The next morning, after a restless night of listening to Road Trains and other huge vehicles bashing through a sleepy town, I get going around 5.30am. By about 6.00am, I am greeted by this… which is still representative of my mind.







Foggy. Dark. Unsure.

What have I left behind? Where am I going?




This is just outside Swan Reach, a little town that teeters on the edge of the Murray River. Things are still a bit foggy, but getting brighter.



As I get closer to Adelaide, things become misty. The hills come back, but they feel too familiar. I’ve been down this road many times before.

I know that my place of residence is on the other side of that hill. Fog sits atop that ridge, waiting for me to return.

On the road for fifteen odd hours. Fifteen hours of solitude. Fifteen hours of quiet contemplation. Fifteen hours of nothing but the drone of a car, the beats of the fifteen CD’s I brought and the lyrics in my head.
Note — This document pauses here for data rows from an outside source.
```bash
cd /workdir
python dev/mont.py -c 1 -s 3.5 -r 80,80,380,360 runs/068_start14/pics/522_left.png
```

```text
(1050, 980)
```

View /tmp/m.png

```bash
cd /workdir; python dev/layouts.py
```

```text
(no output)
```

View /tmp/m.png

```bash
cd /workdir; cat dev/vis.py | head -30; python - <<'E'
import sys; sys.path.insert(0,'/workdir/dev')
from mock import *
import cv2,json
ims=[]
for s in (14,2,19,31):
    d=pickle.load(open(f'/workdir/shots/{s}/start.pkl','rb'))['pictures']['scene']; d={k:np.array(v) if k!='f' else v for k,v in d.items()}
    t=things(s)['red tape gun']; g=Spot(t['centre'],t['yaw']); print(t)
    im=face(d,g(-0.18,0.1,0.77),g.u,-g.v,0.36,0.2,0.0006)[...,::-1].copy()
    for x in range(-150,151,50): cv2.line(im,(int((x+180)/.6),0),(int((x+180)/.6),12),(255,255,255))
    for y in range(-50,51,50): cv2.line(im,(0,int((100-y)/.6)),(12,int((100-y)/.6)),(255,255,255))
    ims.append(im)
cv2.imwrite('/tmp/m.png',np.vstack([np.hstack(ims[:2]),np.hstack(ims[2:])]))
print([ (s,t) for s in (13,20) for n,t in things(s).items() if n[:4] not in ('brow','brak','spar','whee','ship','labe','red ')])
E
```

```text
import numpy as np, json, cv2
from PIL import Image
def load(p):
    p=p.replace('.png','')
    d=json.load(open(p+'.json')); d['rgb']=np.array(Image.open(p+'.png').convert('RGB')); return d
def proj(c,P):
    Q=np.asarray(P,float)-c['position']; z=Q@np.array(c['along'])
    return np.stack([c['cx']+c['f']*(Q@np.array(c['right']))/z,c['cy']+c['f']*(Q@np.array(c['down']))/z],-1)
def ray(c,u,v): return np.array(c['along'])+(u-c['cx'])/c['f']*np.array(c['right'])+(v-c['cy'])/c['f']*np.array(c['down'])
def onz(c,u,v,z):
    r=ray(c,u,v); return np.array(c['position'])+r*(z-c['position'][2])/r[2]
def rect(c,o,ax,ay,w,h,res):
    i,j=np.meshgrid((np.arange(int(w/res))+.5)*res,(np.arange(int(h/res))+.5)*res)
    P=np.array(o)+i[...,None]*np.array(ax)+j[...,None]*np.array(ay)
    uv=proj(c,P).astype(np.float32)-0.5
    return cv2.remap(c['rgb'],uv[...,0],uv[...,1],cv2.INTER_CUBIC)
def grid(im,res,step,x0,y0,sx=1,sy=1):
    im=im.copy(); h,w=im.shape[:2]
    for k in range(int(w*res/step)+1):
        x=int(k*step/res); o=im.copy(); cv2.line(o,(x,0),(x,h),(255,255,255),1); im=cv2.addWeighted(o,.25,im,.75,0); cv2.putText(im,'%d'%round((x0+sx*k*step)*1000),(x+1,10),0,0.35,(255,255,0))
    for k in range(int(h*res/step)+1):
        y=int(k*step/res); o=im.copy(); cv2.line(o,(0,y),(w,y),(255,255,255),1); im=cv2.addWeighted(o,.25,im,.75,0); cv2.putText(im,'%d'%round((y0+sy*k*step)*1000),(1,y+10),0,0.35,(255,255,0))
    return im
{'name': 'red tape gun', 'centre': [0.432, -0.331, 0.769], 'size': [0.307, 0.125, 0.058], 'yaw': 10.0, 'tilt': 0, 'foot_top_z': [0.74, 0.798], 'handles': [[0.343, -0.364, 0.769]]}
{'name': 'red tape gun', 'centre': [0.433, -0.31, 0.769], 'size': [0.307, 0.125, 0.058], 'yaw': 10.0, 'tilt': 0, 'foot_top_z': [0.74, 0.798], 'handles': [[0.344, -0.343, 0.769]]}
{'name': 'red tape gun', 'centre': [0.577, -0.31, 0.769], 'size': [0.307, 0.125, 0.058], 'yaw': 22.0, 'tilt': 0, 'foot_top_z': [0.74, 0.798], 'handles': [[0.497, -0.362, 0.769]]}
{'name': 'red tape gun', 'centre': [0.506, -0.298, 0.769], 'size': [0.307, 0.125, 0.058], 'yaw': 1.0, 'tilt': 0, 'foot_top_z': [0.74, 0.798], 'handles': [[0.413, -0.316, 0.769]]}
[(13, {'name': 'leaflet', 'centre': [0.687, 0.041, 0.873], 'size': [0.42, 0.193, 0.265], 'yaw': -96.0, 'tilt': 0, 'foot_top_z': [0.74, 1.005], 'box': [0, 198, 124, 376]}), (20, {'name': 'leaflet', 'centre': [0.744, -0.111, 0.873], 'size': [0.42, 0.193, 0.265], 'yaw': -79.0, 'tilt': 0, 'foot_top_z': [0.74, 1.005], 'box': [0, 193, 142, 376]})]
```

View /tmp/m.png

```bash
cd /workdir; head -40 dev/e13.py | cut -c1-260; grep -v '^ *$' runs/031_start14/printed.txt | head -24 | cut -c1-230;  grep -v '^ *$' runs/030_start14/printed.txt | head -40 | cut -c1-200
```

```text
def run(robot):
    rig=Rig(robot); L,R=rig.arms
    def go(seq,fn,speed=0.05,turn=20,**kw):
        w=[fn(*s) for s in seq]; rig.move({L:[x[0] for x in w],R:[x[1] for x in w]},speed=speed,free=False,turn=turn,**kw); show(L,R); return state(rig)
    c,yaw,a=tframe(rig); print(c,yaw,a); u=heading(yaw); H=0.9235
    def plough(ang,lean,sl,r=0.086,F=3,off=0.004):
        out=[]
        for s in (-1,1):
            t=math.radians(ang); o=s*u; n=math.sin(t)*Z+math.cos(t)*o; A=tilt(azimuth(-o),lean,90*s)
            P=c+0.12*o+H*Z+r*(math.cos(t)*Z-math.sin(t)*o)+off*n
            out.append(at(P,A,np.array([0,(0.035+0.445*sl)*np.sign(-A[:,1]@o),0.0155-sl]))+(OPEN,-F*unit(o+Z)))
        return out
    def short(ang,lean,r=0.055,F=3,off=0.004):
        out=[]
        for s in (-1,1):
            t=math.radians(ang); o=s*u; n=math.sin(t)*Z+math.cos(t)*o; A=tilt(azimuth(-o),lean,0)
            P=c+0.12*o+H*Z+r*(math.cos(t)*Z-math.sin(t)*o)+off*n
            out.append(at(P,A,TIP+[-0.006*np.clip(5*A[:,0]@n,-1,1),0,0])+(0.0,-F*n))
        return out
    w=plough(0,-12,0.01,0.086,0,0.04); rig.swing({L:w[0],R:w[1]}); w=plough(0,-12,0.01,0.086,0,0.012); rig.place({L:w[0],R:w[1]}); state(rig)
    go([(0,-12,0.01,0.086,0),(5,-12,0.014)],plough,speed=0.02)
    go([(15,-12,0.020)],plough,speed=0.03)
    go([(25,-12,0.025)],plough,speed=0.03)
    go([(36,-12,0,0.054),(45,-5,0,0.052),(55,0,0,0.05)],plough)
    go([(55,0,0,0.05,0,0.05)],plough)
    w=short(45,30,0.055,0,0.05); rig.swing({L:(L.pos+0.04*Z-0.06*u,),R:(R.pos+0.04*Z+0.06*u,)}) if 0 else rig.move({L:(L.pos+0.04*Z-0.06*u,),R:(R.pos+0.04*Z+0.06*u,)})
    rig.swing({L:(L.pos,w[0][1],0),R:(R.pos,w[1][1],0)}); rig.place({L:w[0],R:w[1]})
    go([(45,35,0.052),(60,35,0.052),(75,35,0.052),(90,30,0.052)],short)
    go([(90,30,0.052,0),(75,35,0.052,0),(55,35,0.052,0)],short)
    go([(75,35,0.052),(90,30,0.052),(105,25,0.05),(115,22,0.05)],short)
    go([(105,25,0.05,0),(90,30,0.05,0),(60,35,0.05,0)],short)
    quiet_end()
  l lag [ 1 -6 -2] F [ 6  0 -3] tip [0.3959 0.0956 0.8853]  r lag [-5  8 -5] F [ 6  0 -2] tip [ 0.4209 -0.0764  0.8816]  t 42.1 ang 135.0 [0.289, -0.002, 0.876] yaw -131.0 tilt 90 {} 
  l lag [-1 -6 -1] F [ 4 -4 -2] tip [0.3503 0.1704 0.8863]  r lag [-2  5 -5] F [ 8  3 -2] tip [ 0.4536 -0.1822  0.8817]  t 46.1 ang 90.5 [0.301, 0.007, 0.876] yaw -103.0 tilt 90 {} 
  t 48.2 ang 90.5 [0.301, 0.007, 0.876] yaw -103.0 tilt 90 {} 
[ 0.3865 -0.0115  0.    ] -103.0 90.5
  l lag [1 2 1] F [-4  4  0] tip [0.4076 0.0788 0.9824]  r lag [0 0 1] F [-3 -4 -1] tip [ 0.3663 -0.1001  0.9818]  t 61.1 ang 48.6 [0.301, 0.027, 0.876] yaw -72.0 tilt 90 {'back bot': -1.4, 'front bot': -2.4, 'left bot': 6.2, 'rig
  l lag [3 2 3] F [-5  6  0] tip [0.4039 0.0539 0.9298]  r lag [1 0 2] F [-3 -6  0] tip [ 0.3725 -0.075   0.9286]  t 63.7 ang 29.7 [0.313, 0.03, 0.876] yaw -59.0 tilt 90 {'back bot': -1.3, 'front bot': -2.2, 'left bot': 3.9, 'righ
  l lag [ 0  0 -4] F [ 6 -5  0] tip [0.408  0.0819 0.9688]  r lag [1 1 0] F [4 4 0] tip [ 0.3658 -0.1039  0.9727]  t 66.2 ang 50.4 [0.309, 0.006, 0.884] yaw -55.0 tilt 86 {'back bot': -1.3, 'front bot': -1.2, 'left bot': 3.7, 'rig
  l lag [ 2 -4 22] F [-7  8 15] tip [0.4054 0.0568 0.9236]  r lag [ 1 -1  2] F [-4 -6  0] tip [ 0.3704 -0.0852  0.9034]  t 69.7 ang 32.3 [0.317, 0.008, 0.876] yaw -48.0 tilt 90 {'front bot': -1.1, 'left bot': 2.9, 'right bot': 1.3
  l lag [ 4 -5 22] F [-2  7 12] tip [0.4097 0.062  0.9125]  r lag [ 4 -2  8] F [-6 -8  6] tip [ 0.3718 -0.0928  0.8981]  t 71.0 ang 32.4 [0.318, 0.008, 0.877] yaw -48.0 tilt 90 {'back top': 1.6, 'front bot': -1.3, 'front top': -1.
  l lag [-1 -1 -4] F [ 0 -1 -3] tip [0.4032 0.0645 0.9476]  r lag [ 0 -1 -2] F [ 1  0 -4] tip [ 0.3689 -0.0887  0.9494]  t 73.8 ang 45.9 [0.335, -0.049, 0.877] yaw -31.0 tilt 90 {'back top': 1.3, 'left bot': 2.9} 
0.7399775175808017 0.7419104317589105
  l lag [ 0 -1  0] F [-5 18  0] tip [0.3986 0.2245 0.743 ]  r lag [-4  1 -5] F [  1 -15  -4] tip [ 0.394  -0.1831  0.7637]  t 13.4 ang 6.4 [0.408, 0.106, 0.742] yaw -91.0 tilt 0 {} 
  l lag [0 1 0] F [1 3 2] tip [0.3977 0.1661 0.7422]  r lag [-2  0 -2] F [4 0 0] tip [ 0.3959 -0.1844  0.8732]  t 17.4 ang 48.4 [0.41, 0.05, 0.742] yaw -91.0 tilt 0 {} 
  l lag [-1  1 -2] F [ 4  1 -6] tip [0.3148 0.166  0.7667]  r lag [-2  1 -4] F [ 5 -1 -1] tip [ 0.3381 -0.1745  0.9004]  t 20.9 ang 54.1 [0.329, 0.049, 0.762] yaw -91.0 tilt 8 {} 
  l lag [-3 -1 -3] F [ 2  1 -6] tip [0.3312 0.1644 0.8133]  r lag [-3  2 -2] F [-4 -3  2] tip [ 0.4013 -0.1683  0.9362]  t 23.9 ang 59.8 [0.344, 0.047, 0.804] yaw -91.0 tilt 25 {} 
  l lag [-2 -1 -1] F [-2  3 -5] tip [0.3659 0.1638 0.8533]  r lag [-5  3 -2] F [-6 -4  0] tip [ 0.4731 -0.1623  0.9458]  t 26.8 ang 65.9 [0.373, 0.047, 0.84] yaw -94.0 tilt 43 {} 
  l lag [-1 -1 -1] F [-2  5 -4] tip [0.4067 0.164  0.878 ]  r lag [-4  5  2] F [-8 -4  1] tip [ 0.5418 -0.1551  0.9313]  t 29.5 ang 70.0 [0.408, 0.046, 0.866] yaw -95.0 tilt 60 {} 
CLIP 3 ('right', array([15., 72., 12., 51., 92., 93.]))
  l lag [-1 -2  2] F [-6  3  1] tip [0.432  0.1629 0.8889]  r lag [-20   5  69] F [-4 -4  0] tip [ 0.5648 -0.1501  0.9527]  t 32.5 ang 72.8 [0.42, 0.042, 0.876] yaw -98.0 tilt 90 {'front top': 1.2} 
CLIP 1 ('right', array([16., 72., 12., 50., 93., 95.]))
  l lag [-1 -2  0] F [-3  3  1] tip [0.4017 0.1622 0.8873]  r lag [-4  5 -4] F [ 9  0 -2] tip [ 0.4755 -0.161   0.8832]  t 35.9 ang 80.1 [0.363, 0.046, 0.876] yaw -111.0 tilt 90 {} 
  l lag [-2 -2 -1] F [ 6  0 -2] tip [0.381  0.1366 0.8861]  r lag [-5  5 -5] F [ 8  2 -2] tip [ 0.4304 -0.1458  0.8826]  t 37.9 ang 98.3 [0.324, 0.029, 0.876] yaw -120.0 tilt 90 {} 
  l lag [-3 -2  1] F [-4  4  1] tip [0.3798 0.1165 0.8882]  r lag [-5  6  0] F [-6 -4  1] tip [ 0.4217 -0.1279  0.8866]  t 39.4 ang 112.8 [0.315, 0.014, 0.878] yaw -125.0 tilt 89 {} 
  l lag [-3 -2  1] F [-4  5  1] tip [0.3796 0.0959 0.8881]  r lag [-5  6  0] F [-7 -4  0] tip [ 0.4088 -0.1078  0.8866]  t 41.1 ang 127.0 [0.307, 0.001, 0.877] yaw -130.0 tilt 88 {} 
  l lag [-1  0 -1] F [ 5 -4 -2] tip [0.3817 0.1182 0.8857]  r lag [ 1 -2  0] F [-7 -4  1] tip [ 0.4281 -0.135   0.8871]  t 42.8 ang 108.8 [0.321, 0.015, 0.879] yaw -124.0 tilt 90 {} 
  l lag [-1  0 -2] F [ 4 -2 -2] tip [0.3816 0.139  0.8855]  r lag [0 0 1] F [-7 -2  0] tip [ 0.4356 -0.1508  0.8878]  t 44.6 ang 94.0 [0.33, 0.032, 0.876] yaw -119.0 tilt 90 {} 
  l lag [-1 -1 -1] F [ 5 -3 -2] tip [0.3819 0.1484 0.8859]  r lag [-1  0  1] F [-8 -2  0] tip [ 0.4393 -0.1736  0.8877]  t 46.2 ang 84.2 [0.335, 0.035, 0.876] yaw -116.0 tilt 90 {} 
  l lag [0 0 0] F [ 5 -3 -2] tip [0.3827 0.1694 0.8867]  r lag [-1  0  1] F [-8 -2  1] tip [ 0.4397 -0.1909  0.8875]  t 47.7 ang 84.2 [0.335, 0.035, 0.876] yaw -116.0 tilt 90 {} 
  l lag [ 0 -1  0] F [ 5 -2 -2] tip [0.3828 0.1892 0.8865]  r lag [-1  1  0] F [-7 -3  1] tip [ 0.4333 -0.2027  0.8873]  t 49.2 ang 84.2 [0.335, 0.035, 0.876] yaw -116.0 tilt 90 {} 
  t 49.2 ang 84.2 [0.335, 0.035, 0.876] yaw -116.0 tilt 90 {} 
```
This road leads back to Adelaide, but does it lead home?

This has been my trip to Sydney.

Thank you.

7 files below

Blogger littlefaeriegirl said...

welcome home andy...you wanna come to the supermild on saturday night? everyone will be there

11:08 AM

 
Blogger Jenni said...

Townhall station is the station I get off at 48% of the time. The other 50% would be the station I get off at to go home after a mid-city trip. The other 2% would be any other random station I need to get off at on occasion.

The picture of the city skyline from Darling Harbour - you can see the building I work in =)

1:11 PM

 
Blogger jazz said...

it's winter over there! i'd completely forgotten!

the pics are beautiful!

1:30 PM

 
Blogger chica bonita said...

wow! i love those photos!! i feel like going to sydney now.

7:57 PM

 
Blogger ChickyBabe said...

I enjoyed the pictorial account of your trip. It always amazes me to see photos of my city from a visitor’s perspective. Yet as I re-read this post, I cannot help but ponder about that fog you describe and ask, “are you home?”

8:08 PM

 
Blogger Andy said...

Little faerie: Thanks :) I'm heading out on Saturday night. If I'm around the uni, I might pop in :)

Jen: That photo makes it appear like my left leg is shorter than my right... it's the park bench, I swear... and nothing to do with my crap photography skills.

Jazz: Thanks :) Although our winter looks nothing like NY I'm sure. :)

Chica: If you have the means, I thoroughly recommend it! It's a wondrous place.

CB: That's a question I can't answer at this point in time. At the moment, Sydney is a nice place to visit...

Lizzie: If you have even the slightest inkling at travelling somewhere... do it if you have the means. :) Nothing is "too hard" to do. You want to do something... do it.

The cold isn't so bad as long as you're prepared for it :)

11:23 AM

 
Blogger cadiz12 said...

wow andy, welcome back. i, for one, was glad you didn't fly; the hay plain was especially gorgeous.